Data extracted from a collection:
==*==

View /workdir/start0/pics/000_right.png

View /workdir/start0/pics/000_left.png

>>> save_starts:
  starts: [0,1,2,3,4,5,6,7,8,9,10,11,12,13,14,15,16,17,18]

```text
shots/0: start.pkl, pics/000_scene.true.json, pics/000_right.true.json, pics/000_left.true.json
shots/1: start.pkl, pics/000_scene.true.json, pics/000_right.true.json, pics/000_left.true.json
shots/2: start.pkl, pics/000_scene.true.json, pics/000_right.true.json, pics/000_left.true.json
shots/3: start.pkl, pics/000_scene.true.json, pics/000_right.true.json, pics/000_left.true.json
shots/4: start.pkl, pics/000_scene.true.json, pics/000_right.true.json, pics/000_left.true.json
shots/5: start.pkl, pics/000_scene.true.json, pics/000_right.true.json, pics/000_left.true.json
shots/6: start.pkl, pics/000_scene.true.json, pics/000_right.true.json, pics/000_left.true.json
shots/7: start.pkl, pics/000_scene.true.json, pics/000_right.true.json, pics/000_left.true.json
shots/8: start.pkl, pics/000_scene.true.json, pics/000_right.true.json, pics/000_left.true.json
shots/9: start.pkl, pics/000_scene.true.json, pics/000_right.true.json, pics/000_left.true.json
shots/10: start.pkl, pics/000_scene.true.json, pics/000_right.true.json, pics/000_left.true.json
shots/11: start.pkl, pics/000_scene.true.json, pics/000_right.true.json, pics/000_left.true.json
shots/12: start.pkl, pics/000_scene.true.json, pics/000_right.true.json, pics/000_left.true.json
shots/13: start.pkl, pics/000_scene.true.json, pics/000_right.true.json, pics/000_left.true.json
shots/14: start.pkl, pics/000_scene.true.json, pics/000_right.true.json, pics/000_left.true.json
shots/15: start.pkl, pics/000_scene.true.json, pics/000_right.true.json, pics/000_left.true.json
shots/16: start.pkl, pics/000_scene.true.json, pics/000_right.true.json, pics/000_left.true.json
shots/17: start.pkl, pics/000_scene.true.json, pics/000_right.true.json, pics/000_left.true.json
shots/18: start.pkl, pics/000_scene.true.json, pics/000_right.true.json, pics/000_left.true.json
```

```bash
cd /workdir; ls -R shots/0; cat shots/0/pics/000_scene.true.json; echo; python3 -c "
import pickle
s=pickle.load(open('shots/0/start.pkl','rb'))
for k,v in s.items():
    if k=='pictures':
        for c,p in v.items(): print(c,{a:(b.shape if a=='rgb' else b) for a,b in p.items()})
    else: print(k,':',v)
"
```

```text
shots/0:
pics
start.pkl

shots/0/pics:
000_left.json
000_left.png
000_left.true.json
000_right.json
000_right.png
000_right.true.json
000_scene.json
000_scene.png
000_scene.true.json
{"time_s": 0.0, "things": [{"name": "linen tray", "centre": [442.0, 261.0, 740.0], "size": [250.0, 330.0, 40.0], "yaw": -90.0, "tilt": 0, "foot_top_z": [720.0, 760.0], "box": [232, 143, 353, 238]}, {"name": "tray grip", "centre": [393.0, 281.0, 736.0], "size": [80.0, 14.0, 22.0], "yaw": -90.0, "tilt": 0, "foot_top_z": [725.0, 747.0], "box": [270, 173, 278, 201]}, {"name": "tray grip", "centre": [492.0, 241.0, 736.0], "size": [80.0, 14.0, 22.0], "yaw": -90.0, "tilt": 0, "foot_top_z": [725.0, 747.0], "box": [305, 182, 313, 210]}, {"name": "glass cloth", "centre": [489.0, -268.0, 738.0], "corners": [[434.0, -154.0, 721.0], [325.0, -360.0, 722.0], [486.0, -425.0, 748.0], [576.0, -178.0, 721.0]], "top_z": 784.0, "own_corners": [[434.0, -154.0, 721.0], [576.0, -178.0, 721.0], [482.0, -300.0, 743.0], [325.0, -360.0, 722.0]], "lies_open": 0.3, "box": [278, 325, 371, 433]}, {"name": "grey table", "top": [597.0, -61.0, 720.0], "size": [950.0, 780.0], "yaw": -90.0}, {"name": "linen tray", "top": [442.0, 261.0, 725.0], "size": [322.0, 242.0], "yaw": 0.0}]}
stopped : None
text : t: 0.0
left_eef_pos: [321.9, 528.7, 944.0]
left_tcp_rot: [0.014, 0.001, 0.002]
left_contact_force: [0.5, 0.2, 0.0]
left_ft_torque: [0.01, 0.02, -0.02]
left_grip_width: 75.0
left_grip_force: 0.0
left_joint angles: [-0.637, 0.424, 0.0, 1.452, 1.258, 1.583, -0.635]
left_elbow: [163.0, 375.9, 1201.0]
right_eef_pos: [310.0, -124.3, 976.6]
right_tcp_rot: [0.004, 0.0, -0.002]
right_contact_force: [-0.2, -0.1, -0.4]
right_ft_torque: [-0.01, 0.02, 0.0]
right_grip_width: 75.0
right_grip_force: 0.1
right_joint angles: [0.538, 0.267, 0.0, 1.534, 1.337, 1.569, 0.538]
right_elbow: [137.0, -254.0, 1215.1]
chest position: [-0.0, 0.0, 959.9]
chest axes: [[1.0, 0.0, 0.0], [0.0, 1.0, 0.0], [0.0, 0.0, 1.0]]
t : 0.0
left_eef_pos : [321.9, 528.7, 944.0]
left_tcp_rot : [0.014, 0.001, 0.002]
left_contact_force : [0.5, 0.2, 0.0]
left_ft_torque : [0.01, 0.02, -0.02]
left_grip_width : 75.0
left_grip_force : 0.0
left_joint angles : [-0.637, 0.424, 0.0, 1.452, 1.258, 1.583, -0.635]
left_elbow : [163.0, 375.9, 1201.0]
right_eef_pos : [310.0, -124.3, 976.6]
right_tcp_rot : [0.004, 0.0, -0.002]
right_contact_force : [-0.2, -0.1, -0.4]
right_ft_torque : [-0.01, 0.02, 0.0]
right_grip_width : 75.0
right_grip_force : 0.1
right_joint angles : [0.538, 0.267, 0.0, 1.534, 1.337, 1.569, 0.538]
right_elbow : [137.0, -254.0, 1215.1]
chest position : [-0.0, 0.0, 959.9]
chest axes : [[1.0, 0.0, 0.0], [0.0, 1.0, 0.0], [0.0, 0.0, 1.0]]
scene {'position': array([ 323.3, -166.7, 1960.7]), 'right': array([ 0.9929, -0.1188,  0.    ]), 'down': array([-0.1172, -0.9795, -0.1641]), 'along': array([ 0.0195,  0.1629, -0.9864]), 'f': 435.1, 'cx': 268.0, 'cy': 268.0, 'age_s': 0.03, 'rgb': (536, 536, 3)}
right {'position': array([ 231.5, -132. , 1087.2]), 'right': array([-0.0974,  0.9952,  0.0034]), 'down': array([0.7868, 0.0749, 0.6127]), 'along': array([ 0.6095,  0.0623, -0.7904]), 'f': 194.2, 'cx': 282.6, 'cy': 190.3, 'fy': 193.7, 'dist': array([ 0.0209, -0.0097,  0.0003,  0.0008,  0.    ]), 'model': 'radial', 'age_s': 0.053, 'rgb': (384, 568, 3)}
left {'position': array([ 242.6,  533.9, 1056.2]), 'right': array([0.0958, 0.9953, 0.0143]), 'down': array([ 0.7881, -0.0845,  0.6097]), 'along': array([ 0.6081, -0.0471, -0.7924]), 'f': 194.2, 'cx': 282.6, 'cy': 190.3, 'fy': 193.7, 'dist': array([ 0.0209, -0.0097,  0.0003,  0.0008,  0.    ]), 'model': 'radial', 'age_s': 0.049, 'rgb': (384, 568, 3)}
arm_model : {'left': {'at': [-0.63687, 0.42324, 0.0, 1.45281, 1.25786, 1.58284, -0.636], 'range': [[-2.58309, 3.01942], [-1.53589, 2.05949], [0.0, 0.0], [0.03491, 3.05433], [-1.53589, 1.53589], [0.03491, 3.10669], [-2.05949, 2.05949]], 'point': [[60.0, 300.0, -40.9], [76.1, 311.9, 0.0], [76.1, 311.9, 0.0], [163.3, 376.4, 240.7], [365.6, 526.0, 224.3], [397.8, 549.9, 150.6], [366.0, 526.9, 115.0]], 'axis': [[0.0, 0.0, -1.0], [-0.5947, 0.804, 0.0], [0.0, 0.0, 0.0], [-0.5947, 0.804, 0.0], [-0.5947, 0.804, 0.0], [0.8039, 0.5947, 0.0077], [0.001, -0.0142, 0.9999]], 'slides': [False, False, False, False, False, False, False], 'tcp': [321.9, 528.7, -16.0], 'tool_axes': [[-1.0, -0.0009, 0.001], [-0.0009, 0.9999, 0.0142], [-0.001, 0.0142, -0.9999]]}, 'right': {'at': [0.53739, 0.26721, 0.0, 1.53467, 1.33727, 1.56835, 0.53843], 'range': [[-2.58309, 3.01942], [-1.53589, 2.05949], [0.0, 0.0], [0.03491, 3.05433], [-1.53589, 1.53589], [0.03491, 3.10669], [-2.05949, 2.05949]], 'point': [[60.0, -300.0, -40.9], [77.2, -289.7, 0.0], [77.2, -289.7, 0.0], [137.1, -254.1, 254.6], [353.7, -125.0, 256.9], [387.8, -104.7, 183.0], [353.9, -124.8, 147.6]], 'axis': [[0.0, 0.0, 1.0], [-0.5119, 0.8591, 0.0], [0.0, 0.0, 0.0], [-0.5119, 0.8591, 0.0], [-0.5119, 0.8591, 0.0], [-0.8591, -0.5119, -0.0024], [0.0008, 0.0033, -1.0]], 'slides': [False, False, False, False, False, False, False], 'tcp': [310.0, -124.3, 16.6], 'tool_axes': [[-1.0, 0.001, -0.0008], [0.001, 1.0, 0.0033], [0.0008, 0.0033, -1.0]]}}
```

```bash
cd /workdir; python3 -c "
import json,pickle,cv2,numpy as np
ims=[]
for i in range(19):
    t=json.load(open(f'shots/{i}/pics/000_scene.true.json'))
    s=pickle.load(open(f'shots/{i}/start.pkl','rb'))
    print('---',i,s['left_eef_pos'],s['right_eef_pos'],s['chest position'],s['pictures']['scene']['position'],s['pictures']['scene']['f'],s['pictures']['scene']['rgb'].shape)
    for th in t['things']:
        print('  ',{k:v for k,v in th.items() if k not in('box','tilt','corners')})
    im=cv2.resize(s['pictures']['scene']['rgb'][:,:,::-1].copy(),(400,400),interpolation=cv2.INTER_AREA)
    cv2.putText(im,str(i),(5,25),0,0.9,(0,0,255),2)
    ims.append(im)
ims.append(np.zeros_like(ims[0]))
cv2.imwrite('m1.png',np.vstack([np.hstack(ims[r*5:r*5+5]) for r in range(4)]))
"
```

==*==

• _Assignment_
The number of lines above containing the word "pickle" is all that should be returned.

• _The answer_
4